Use arrow notation to describe the translation of point P(–5, –4) to point P′(–8, –7).
one transformation would be a simple translation: (x,y) -> (x-3,y-3)
There are, of course other ways to get there, involving scaling, rotation and reflection.
To describe the translation of point P(-5, -4) to point P'(-8, -7) using arrow notation, we start with the coordinates of point P and subtract the coordinates of point P':
P' = P - (x, y)
Using the given coordinates, we can calculate the values of x and y:
x = (–8) - (–5) = -8 + 5 = -3
y = (–7) - (–4) = -7 + 4 = -3
Therefore, the arrow notation for the translation is:
P' = P - (-3, -3)
To describe the translation of point P(–5, –4) to point P′(–8, –7) using arrow notation, we need to determine the difference between the x-coordinates and the difference between the y-coordinates.

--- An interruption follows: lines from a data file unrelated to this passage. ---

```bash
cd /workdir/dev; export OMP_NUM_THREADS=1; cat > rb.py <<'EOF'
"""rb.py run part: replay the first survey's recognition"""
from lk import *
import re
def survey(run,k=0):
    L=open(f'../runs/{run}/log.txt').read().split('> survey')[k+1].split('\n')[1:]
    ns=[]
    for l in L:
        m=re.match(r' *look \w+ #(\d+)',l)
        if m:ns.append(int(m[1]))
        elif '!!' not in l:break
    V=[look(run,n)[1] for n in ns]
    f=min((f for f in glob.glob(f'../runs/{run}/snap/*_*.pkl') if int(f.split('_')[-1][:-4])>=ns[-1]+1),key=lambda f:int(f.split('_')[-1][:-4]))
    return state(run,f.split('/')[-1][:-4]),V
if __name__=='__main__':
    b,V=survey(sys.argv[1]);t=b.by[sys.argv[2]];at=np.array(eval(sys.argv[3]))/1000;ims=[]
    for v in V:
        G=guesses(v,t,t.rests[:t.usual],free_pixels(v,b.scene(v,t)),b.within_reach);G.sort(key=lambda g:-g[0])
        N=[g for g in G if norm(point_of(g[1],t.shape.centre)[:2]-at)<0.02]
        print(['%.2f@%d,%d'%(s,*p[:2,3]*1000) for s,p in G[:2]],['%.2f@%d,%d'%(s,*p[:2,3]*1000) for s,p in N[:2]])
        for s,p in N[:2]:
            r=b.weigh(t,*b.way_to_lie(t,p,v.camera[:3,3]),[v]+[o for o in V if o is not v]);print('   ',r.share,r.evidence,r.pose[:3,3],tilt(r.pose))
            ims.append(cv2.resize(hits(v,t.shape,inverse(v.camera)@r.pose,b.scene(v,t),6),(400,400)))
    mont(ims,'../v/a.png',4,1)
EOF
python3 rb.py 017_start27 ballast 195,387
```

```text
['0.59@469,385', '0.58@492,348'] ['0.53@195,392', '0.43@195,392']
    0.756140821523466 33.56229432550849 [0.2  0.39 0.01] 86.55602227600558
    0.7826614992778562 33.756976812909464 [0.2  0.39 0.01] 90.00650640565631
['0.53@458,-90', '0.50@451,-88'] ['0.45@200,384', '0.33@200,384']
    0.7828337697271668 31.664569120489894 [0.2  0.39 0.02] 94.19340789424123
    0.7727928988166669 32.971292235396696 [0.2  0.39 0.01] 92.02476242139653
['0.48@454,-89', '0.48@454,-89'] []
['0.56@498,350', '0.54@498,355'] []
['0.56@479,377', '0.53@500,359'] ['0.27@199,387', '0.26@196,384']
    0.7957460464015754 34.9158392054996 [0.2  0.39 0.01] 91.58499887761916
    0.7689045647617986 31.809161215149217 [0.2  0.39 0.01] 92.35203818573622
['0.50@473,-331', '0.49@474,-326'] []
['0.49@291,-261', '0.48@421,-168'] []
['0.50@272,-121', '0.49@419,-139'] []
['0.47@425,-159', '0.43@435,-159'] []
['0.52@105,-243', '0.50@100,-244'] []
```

The x-coordinate of P has been changed from –5 to –8. The difference is:
–8 – (–5) = –8 + 5 = –3
The y-coordinate of P has been changed from –4 to –7. The difference is:
–7 – (–4) = –7 + 4 = –3
Therefore, the translation can be described as (–3, –3). This means that point P has been translated 3 units to the left and 3 units downward to reach point P′.